Good morning, RVA! It's 65 °F and windy and rainy. We’re under a tornado watch until 12:00 PM today, so please stay inside if you can and keep an eye on your weather service of choice for further alerts.
Water cooler
As of this morning, the Virginia Department of Health reports 5,274 positive cases of the coronavirus in the Commonwealth, and 141 people in Virginia have died as a result of the virus. VDH reports 759 cases in and around Richmond (Chesterfield: 209, Henrico: 379, and Richmond: 154) VDH also has this notice to pair with this morning’s numbers: “The count of new cases on Sunday, April 12 may be underestimated. The report on Monday, April 13 will return to normal procedures, including all cases identified by 5 pm the previous day. This effort will enable VDH to provide more detailed data on COVID-19 in Virginia moving forward.” If you look at the graph of the number of new cases reported each day you can see what they’re talking about and how yesterday saw a big dip in positive cases. As for the number of tests results reported over the weekend, Virginia still seems unable to report more than 2,500 per day—which has been the case since about April 4th. I haven’t updated my spreadsheet with data from over the weekend, but the Commonwealth is near the very bottom of all states in tests results reported per capita and about middle of the pack in total tests. I’ll try and get that graph updated and share it with y’all tomorrow. But! Maybe there’s relief on the way, though, as Kate Masters at the Virginia Mercury says Virginia has signed a contract with McKinsey & Company to “procure more personal protective equipment and testing supplies.”
The Governor signed one million bills into laws yesterday, including but not limited to, the Virginia Clean Energy Act, repeal of voter ID, making Election Day a state holiday, protections for LGBTQ folks (the Virginia Values Act), a bucketful of gun laws, and legislation allowing localities to teardown their Confederate monuments. He only vetoed one bill, the weird one about milk labeling. Ned Oliver at the Virginia Mercury has the details on the six “big-ticket bills Northam wants to amend” and that does include pushing the minimum wage start date to May 1st 2021, five months further into the future. I’m not an economist, and I know economists have a lot of opinions they’re about to share with me on this, but seems like we could use an increase in the minimum wage sooner rather than later? Finally, @rjmarr on Twitter reminds us of how exactly a bill becomes a law in the State of Virginia—a good refresher!

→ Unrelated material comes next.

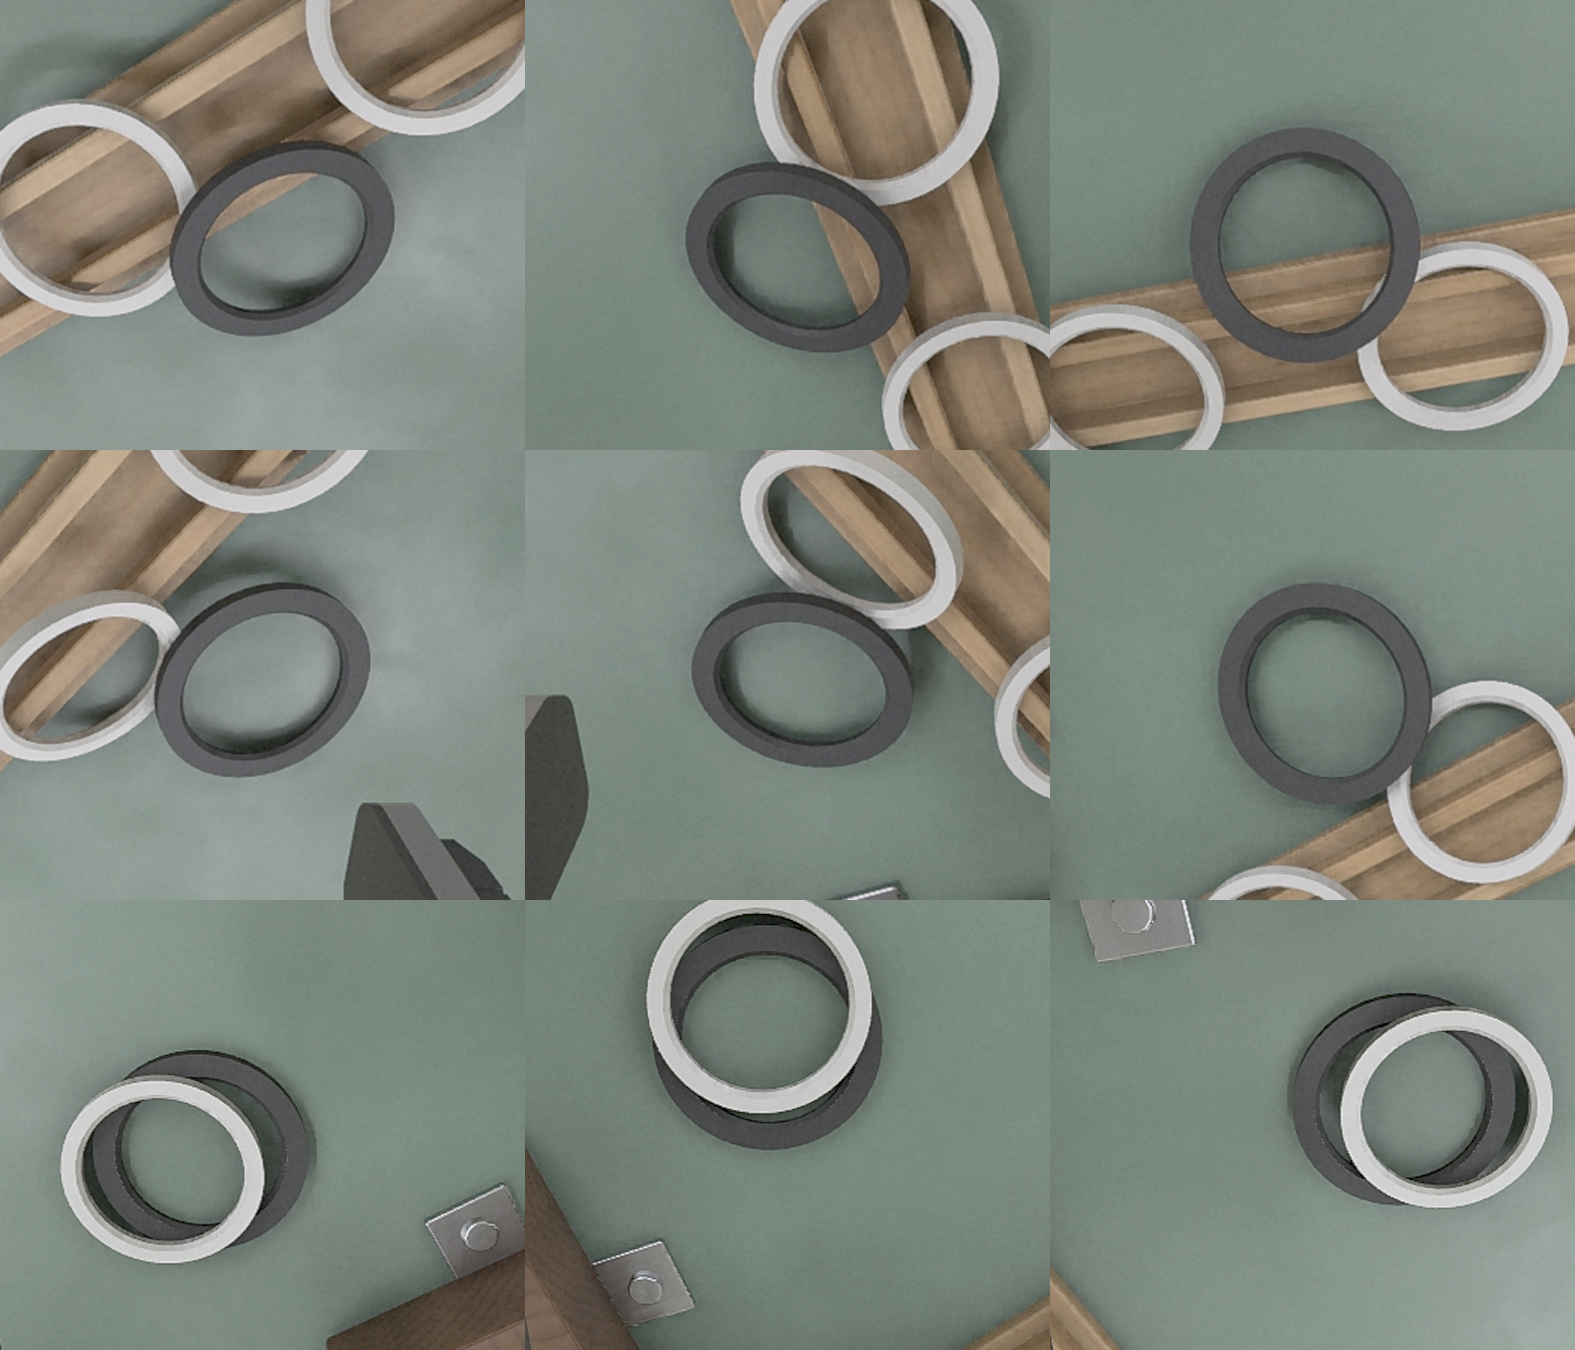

Michael Martz at the Richmond Times-Dispatch says the Governor also has a plan to “delay a ban on electronic skill games for a year, tax their profits and use the money for a COVID-19 response fund to help small businesses, protect people’s housing and support nursing homes and other health care providers.” So wait a second, we’re pushing back the minimum wage increase while taxing “electronic skill games,” something that’d primarily impact people with lower incomes? What if—and I know this is some real out-of-the-box thinking here—what if we taxed people with a lot of money a little bit more?? 🤯
Richmond’s City Council will meet today for one of their precious few budget work sessions (at 1:00 PM) and a regularly scheduled meeting (at 6:00 PM). Remember! You have until 10:00 AM today to weigh in on any of the remaining items on Council’s agenda via email (
Mike Platania at Richmond BizSense says plans are in the works to replace the one-story building and surface-level parking lot next to the Hofheimer with a 7-story apartment building. I guess folks are still buying and building things, despite the pandemic? Life/real estate finds a way. If this project does go through, it’d add some new density on the Pulse corridor adjacent to a station.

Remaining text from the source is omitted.